Sunday 25 April 2010

Toys as an agent of change

Historians are very familiar with the idea of the printing press as an agent of change ever since Elizabeth L. Eisenstein's excellent and pivotal works (The printing press as an agent of change : communications and cultural transformations in early-modern Europe (1979) and The printing revolution in early modern Europe (1983)). The printing press spread ideas and values broadly and rapidly among peoples and across continents. The significance of the printing press is unquestionable.

Printed matters as an important form of material culture easily draw the attention of scholars from various disciplines. However, the roles of other dimensions of material cultures as subtle and negligible as toys in everyday life have been considered less relevant in shaping ideas and values. If the literary marketplace has been one of the most popular areas of interests, how toys were marketed to children and their parents? 
If the modern presses shaped the views of the public, how toys were marketed as a means of social control when addressing social issues? If printed matters consolidate conventional ideas and values about gender and profession, how toys as an important aspect of formative learning process shaped the ideas and values, however new or old, of the kids?
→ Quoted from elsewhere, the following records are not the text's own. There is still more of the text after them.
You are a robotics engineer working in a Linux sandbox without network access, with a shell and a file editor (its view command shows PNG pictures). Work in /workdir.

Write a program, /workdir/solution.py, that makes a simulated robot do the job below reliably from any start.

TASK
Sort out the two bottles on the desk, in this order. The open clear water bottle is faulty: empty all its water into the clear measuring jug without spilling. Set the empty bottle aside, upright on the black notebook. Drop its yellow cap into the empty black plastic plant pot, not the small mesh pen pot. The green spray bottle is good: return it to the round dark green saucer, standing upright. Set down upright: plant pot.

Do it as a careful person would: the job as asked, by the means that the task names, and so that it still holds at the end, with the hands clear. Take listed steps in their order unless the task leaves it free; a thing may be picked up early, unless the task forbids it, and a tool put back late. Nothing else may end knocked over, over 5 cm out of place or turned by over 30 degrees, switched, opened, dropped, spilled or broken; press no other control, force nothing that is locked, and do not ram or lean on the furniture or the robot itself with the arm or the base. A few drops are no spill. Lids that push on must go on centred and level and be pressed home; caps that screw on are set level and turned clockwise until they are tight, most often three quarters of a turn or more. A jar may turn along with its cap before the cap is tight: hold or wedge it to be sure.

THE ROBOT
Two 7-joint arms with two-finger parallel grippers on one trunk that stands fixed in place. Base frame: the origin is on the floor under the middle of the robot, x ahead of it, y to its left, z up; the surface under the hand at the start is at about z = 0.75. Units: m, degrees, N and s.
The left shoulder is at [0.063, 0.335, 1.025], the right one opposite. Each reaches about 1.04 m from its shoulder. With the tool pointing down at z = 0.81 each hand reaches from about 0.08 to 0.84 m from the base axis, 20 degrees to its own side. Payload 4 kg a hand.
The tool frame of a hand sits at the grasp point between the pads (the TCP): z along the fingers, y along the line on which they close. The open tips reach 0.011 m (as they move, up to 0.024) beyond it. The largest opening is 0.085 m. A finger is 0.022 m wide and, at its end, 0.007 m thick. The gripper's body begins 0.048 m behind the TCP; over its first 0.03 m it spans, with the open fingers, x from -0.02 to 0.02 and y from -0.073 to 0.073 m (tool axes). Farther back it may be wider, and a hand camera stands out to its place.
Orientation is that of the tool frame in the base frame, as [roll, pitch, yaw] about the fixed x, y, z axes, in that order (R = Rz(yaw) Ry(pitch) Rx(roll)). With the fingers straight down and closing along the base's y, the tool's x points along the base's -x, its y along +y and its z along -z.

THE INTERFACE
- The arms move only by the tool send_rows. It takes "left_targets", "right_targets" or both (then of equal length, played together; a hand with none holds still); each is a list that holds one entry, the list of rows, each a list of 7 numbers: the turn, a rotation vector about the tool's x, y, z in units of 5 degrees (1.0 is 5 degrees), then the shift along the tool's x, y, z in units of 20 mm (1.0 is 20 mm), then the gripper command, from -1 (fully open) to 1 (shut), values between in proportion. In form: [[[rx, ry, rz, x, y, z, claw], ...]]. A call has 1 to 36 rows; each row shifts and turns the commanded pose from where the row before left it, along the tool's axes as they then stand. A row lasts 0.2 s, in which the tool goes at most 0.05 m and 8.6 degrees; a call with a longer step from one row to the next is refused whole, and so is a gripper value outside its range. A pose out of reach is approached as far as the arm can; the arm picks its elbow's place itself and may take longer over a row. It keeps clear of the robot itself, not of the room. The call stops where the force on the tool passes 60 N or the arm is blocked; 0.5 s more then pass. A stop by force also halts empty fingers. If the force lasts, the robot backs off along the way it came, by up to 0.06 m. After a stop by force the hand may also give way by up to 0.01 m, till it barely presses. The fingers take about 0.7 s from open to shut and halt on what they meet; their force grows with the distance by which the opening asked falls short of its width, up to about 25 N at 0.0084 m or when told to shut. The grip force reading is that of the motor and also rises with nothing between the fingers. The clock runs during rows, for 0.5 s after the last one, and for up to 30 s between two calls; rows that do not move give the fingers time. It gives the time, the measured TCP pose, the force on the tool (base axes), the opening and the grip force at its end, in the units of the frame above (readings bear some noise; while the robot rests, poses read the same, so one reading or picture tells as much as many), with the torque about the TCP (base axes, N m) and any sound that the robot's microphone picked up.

In a way, are toys one of the most conservative agents which rarely challenge stereotypes of gender and profession?

Using the case of the giant department store Sears in the U.S., Wesley A. Asherbranner's dissertation "Toys as an agent of change: a historicalsurvey of the Sears Christmas Wish Book, 1940-2000" (unpublished M.A. dissertation, University of Regina, 2003) tells us the answers.

Toys reinforce a form of socialization that disciplines children into appropriate gender roles. This research proceeds via historical observation of how each individual period assigned toys selections along gender and coincidentally, racially identifiable lines. 

Consequently, the thesis addresses a number of questions, namely, do the choices of toys vary by generations and what role did the marketers have on how toys were marketed through the catalogues. If toy selections are based along gender roles, how is this strategy manifested within the catalogues? 

Finally,what social changes affected which toys were marketed and did they change from year to year, decade to decade? In other words, to what degree did the toy companies and/or the toy marketers lead or follow these social changes?